> Another option is to aquire a Proxy Ticket for the service 
> you are trying to access and use the session you recieve for
> further request. 
> You could use a new PT for every request but that would defeat 
> the lightweight ajax solution ;). The initial PT allows you to 
> to access a service without any previous connection to the 
> service. 
>
> Cheers, 
>
> Joachim 

I considered that. As we need to make repeated requests on behalf of the user, 
a tempting thought is to consider the JS code as a kind of proxy service (or 
playing a similar role). It is sitting between the user and the ultimate 
backend service(s). So it needs to fire off many requests from a single login.

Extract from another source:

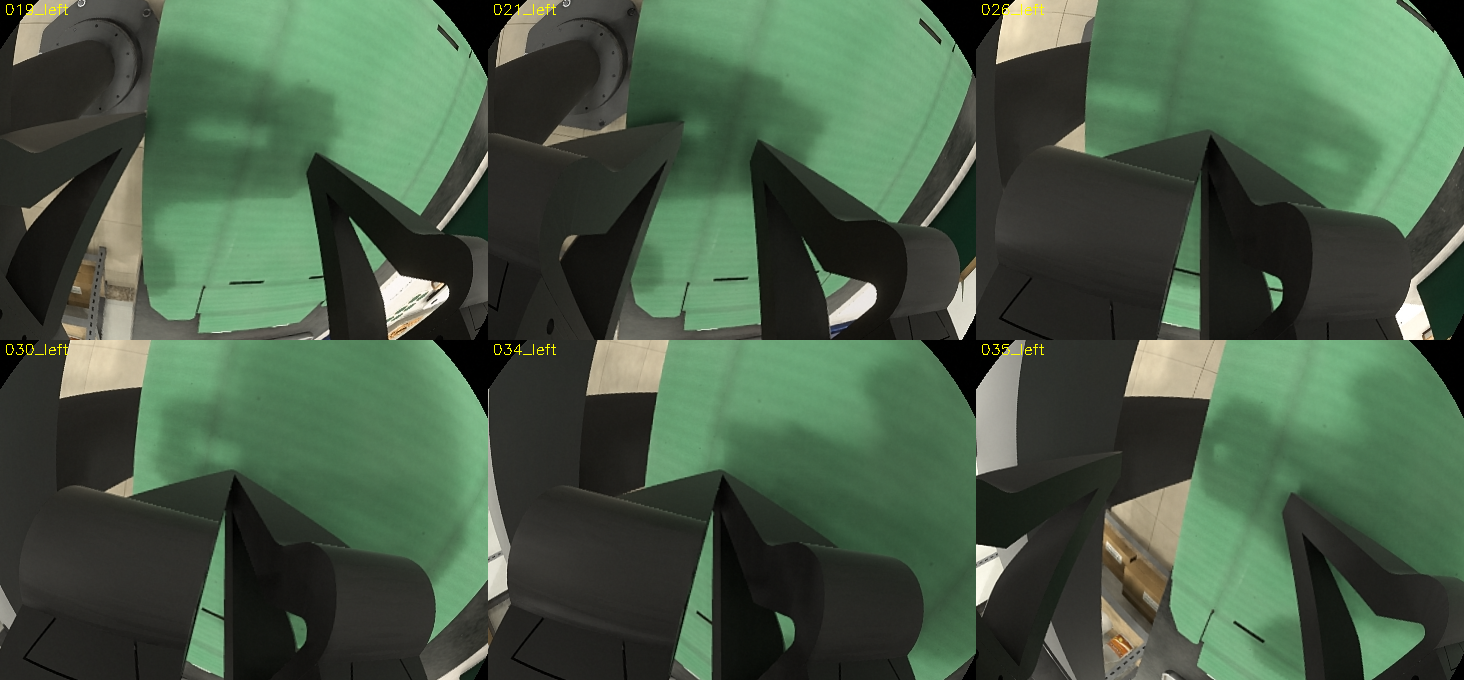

But I think there are problems with this (aside from the overhead of validating 
again on every call). 

To get a fresh PT for each AJAX call, you need a PGT. CAS never likes to return 
a PGT in the response of an HTTP(S) transaction. Instead it insists on making 
its own GET call to push the PGT out when it is asked to, over HTTPS (logically 
that should be a POST call?)

So to become a proxy that can get a fresh PT whenever you need to, you have to 
be able to accept an incoming call on HTTPS. So that rules browsers out of 
literally being a proxy.

Now, in theory you could split these responsibilities. Receive the pushed PGT 
at the server side, store it (keyed by the PGTIOU?), and allow browsers to call 
in and ask for a PT whenever they want to - the browser keeps the PGTIOU merely 
as a key to use in such requests.

But wouldn't that just turn the PGTIOU into something of equivalent capability 
to the PGT? And hence not something that should have been returned in the 
response of an HTTP(S) transaction, just like how a PGT is not returned in that 
way? It would seem to defeat the effort made by CAS to protect access to PGTs.

As the end result is the same as using a session ID (certainly doesn't seem any 
more secure), and ordinary webapps just use their own session ID after an 
initial sign-in, I wonder what the advantage/purpose would be to diverge from 
this in AJAX.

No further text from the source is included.